To suggest, as the Taoiseach has done in his reply, that the EMC is just a mere Cabinet committee is to give a dishonest portrayal of what the EMC really is. The EMC calls the shots in this Government. Essentially, it represents a tier of decision-making that was never envisaged by the Constitution. I have one slight disagreement with Deputy O'Brien in that it is not the prerogative of the Taoiseach to do something like this. The Constitution lays down the framework for how Cabinet decisions should be taken. Essentially, a new tier has been established that is taking the real decisions, including fiscal and budgetary decisions, decisions on bodies such as Irish Water and decisions that affect every Department. One is required to accept them irrespective of whether one likes them.

The Taoiseach did not respond to my point on the health service. The former Minister for Health, Deputy James Reilly, was told to accept the medical card probity figure. That is what caused the disaster of discretionary medical cards being taken from children with life-limiting conditions. An arrogant edict from the EMC dictated the budget and that the Minister must stick with it. That is what happened in this regard.

Unprecedentedly and incredibly, the former Minister for Health came into the House on budget day and announced the figure was not accurate or real and that he did not come up with it. He said he was told to live with the figure. That is how undemocratic circumstances became within the Cabinet. The former Minister should have resigned on that day because he could not stand over his own Estimate. If he was given an Estimate that was inaccurate, dishonest and untrue, he should have resigned there and then as Minister for Health. We now know the figure was untrue, that the presentation by the Minister for Finance on the day was dishonest and that the Cabinet signed off like a puppet to edicts of the EMC on how individual departmental budgets were to be allocated. Now the largest Supplementary Estimate on record is to be allocated in the area of health because of the dishonest Estimate in question.

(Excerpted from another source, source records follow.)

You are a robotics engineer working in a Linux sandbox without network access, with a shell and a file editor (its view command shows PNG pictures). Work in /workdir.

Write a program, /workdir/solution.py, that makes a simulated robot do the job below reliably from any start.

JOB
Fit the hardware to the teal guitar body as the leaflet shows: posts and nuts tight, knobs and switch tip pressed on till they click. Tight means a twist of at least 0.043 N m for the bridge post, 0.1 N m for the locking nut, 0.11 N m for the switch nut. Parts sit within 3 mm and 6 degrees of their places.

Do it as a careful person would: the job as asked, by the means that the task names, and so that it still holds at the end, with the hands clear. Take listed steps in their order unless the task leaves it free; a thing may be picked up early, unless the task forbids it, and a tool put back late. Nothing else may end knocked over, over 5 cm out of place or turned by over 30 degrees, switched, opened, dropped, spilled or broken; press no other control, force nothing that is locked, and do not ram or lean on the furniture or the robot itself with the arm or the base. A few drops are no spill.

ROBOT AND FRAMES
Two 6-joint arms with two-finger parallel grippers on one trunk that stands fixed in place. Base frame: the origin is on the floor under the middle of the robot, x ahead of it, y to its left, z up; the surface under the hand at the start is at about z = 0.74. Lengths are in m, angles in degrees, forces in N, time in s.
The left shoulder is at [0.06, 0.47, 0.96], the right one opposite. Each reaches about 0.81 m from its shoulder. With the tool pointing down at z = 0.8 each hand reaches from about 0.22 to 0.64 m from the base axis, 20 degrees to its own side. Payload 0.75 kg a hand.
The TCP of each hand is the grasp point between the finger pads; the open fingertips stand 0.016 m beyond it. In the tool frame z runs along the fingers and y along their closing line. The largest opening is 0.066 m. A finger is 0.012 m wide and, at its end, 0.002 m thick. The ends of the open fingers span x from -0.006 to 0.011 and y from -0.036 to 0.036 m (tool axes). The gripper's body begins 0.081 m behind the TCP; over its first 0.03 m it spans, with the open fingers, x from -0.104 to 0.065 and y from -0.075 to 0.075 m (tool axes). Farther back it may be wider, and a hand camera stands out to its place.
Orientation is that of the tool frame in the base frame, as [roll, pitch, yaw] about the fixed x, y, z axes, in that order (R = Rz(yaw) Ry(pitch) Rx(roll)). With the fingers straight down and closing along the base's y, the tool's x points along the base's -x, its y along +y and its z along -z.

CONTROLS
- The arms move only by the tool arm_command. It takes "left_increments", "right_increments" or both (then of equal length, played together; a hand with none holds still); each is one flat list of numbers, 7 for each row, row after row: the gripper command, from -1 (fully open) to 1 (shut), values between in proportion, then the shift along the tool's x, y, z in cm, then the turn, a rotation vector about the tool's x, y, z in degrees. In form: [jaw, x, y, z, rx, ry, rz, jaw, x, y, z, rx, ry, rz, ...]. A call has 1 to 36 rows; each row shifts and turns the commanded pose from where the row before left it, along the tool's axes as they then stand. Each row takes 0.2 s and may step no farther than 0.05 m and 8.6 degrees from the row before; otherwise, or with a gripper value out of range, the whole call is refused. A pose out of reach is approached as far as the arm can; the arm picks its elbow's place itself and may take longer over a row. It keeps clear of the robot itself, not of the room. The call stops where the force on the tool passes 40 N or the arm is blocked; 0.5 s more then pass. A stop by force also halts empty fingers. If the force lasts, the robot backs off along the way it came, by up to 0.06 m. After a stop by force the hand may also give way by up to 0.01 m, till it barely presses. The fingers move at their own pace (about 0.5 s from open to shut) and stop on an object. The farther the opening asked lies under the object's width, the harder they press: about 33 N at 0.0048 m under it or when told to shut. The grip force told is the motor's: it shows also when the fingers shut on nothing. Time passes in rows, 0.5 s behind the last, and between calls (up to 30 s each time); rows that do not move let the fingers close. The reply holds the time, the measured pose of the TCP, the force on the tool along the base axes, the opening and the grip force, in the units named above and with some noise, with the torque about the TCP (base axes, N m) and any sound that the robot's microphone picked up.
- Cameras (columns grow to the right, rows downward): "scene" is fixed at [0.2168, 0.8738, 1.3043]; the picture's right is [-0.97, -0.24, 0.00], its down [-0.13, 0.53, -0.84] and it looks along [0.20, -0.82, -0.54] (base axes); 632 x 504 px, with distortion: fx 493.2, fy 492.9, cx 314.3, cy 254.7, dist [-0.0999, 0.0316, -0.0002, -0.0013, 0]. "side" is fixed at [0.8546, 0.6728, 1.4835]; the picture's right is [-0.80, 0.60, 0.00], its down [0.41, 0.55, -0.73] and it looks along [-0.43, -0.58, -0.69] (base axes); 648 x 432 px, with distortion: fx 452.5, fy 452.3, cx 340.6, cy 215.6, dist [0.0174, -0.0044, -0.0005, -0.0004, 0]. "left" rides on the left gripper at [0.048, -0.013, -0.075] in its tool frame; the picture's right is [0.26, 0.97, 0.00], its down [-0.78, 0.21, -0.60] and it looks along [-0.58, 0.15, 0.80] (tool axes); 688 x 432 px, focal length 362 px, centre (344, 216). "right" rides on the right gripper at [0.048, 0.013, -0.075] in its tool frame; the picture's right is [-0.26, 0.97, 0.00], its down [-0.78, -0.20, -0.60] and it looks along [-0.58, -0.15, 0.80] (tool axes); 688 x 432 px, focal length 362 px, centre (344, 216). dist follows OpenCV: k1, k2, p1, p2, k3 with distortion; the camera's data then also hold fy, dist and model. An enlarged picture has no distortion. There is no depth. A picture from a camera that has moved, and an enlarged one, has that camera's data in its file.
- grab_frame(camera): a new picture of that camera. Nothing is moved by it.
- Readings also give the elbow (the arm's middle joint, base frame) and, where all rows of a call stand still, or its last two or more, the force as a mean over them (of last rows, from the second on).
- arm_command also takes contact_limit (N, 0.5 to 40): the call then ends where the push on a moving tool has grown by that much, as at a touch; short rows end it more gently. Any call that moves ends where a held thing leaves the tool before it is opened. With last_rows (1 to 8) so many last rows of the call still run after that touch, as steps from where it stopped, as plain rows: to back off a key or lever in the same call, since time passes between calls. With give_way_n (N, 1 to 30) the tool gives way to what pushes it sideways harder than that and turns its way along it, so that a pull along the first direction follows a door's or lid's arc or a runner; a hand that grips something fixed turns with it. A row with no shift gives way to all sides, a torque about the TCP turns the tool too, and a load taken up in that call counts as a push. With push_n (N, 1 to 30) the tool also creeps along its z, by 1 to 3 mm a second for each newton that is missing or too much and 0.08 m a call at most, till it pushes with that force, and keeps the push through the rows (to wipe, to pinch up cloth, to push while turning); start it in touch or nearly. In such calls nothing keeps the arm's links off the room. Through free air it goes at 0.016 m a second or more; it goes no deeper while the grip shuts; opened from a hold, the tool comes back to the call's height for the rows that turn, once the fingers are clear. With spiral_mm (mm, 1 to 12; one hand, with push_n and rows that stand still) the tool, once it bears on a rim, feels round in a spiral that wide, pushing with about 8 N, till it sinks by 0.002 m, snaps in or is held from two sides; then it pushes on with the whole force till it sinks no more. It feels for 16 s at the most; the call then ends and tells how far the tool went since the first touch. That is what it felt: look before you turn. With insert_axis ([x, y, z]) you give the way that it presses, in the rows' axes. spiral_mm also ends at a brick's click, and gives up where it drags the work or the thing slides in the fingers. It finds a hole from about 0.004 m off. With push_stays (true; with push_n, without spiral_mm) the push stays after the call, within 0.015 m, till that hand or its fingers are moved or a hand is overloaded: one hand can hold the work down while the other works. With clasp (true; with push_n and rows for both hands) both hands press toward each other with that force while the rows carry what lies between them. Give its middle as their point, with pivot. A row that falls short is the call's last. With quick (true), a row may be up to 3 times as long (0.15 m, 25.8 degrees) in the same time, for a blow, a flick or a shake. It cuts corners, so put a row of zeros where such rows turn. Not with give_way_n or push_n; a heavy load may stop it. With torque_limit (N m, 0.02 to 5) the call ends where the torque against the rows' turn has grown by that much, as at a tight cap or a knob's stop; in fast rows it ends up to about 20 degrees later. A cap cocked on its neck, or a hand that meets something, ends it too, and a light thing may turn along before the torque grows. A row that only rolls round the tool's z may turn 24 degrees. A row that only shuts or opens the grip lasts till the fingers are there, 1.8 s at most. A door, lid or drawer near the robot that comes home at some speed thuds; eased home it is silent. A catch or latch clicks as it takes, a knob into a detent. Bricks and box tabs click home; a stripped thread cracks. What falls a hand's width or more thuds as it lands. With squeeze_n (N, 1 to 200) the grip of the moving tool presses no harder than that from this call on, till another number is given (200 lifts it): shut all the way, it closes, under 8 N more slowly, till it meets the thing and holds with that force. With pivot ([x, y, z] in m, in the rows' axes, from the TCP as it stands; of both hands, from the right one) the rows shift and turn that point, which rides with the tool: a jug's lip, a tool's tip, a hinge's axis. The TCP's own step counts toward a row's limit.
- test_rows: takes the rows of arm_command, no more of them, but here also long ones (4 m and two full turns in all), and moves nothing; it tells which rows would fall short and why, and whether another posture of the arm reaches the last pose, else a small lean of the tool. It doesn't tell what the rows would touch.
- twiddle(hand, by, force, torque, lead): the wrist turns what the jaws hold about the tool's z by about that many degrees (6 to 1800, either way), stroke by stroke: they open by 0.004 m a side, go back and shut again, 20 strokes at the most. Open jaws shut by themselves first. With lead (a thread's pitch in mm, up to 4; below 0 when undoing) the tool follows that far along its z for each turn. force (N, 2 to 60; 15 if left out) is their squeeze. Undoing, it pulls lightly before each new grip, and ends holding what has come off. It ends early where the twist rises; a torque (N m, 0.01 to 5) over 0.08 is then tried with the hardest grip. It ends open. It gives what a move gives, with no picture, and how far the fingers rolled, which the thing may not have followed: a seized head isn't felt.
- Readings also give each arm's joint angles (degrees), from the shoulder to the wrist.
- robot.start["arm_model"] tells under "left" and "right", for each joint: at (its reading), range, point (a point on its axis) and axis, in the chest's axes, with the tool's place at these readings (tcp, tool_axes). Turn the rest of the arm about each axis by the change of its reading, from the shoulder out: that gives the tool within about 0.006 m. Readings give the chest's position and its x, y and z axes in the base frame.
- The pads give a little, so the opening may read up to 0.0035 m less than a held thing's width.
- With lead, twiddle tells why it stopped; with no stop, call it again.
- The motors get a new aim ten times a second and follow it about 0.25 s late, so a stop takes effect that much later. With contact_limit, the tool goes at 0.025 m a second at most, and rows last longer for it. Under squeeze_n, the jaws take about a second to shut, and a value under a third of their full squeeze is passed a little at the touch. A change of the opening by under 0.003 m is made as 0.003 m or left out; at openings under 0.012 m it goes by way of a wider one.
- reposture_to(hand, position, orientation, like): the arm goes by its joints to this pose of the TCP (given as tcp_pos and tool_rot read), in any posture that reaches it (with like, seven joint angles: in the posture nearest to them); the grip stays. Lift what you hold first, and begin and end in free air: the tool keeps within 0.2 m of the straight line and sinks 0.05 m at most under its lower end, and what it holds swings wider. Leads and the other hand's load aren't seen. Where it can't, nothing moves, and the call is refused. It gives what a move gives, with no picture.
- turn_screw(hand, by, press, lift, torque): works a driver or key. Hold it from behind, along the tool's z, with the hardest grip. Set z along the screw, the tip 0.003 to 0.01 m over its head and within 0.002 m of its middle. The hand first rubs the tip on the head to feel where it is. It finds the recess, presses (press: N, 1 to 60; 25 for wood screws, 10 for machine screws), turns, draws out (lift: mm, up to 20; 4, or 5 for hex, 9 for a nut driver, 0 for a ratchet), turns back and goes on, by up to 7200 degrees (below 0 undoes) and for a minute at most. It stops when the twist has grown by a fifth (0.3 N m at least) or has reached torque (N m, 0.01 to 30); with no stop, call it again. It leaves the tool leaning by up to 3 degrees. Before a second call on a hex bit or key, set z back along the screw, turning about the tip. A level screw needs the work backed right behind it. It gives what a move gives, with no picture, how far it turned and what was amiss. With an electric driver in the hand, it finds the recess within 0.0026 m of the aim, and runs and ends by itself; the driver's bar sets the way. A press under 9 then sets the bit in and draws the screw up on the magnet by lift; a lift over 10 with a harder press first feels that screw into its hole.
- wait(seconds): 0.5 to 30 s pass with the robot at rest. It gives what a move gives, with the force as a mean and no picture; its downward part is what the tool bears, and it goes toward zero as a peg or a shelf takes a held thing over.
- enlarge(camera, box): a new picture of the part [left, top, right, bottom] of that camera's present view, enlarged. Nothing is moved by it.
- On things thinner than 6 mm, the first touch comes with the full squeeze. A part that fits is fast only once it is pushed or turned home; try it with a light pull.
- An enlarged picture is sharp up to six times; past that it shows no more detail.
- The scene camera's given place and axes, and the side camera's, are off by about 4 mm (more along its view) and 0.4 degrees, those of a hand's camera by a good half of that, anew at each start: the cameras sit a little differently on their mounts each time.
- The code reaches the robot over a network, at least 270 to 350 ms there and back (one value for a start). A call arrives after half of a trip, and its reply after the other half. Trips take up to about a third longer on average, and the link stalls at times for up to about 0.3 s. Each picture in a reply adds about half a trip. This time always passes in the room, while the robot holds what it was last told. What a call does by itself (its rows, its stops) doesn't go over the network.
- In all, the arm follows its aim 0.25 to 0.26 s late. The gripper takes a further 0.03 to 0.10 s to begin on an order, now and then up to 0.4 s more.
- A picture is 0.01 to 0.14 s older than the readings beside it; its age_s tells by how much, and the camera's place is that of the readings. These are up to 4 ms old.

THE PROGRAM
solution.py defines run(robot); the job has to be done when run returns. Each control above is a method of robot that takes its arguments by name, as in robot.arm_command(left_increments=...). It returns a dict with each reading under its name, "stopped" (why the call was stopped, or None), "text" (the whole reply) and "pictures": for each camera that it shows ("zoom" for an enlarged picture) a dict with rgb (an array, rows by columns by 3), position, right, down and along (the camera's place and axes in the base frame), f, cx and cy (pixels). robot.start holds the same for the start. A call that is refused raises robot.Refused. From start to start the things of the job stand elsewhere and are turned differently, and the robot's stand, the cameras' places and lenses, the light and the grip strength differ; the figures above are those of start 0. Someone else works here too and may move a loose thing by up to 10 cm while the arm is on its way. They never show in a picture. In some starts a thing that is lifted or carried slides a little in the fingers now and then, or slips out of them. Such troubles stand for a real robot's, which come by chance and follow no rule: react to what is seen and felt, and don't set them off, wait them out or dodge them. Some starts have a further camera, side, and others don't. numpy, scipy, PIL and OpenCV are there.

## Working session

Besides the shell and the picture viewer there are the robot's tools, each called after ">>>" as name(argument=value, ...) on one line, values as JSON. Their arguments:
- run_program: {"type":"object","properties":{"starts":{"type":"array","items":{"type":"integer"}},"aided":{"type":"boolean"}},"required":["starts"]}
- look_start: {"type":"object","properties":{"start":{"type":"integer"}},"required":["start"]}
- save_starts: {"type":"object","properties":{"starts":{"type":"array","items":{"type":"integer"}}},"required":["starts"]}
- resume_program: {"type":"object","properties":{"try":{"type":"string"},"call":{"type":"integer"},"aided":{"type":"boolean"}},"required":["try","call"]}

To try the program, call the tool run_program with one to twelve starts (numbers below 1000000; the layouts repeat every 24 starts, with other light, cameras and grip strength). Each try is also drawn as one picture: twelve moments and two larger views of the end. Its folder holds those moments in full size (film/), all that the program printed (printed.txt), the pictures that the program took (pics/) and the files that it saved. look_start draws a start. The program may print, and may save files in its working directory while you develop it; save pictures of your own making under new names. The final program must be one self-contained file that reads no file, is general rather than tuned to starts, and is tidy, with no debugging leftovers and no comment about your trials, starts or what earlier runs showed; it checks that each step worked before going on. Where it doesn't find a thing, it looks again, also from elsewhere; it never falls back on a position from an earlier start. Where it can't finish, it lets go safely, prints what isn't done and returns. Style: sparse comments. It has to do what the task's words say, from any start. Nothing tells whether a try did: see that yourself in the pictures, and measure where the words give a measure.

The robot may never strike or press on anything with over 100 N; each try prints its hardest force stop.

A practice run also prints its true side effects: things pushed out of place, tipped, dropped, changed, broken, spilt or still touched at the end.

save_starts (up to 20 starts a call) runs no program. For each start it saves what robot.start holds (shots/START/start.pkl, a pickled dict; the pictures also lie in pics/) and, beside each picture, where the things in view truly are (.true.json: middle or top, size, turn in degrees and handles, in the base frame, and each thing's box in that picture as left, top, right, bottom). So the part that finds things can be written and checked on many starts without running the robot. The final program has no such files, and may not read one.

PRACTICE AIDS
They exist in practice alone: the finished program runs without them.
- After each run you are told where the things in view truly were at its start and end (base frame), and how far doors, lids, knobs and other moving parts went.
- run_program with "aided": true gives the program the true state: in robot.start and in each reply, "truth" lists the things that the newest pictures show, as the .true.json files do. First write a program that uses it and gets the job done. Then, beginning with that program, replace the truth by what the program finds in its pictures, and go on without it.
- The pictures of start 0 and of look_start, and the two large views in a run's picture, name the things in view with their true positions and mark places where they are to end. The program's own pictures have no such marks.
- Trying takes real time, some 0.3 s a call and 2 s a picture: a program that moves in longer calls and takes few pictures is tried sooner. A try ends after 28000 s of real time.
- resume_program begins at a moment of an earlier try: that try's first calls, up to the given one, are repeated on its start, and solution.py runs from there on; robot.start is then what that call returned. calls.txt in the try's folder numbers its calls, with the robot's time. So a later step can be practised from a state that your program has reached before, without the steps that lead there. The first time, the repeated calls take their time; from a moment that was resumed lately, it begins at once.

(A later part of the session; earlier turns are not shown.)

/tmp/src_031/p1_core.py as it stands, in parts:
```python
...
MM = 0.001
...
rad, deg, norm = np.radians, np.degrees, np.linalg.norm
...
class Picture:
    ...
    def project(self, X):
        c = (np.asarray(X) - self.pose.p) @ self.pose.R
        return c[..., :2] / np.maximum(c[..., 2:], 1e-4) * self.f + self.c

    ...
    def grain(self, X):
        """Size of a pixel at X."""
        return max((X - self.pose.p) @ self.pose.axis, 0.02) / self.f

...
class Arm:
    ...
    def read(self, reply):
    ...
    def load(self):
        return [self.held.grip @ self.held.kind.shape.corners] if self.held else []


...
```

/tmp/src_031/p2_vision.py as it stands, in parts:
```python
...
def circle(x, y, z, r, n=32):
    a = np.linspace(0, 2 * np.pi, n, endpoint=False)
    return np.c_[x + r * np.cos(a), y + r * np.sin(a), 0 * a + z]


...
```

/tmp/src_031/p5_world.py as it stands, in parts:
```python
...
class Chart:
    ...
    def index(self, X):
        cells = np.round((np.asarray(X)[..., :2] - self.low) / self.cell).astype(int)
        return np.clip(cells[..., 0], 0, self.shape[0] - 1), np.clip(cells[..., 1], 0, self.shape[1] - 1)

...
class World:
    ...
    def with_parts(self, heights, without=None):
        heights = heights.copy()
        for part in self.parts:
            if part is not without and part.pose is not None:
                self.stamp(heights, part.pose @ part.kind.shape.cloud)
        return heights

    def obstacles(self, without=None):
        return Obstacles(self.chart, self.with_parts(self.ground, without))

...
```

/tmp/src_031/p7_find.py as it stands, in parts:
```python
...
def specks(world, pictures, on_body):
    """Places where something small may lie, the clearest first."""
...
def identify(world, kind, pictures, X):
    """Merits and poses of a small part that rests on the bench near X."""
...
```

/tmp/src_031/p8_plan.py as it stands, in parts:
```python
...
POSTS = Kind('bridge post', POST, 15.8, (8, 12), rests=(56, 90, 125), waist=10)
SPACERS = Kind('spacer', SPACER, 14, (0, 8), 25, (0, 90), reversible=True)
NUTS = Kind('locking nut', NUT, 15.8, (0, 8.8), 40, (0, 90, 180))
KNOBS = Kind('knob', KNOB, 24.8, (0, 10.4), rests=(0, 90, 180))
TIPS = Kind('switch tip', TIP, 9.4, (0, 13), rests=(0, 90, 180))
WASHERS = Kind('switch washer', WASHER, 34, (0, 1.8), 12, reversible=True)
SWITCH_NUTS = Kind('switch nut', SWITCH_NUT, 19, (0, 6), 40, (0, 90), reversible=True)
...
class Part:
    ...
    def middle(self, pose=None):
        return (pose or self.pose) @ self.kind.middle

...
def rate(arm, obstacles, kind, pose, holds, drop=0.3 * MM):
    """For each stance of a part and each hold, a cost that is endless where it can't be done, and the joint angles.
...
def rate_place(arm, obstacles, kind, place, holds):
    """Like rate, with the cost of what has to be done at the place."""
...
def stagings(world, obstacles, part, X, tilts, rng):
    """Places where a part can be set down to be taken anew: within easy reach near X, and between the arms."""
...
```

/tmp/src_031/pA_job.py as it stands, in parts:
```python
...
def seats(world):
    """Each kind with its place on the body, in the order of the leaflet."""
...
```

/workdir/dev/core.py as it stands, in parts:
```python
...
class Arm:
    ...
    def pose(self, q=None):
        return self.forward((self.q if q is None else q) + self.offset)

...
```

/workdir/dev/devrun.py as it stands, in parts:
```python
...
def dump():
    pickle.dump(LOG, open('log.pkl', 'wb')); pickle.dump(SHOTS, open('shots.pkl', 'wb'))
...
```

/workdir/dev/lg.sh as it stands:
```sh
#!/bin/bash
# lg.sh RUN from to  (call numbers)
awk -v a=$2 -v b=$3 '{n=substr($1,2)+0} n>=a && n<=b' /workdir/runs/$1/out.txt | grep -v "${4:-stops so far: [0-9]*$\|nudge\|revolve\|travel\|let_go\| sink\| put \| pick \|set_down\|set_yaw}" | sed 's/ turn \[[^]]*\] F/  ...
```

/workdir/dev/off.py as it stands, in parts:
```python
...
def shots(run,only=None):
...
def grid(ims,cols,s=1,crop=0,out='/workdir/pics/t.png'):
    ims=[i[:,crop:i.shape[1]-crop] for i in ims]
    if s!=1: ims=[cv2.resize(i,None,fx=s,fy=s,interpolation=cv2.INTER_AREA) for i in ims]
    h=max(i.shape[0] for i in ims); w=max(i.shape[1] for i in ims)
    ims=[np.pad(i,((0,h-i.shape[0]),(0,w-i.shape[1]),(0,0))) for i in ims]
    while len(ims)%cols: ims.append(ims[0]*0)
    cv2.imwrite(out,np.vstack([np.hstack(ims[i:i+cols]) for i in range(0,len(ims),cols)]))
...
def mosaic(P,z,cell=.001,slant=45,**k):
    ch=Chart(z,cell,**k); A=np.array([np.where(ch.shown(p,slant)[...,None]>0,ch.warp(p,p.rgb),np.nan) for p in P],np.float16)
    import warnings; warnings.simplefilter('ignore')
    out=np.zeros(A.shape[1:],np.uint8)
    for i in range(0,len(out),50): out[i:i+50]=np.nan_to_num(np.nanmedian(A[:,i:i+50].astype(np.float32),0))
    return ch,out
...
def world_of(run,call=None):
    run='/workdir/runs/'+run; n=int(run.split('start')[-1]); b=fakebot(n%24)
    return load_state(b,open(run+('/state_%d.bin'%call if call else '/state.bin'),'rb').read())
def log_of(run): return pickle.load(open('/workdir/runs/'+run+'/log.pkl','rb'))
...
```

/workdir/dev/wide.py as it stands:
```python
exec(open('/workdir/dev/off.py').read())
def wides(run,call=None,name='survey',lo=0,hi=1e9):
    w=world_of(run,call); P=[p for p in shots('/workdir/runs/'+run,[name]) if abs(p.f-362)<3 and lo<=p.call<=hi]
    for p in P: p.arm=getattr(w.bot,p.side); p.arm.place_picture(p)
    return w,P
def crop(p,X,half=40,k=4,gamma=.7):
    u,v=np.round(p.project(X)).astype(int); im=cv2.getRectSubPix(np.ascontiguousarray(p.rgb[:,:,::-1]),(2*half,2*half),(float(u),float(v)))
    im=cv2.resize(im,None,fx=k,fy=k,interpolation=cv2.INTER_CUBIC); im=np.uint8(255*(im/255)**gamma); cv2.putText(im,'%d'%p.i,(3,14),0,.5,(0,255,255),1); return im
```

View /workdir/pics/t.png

I remind the Taoiseach that his Cabinet colleagues were the first to raise the undemocratic nature of the EMC, and they were protesting loudly behind his back to anybody who would listen over the regime that had been introduced. Deputy Joan Burton, before she became Tánaiste, was very negative about the EMC. The Taoiseach now seems to have confirmed that such negativity is gone and that she is now a very positive contributor and has lost any reservations she might have had. They seem to have been passed on seamlessly to her rival in the leadership battle, the Minister for Communications, Energy and Natural Resources, Deputy Alex White, who will now drum them up, perhaps for the next leadership battle in the Labour Party; I do not know.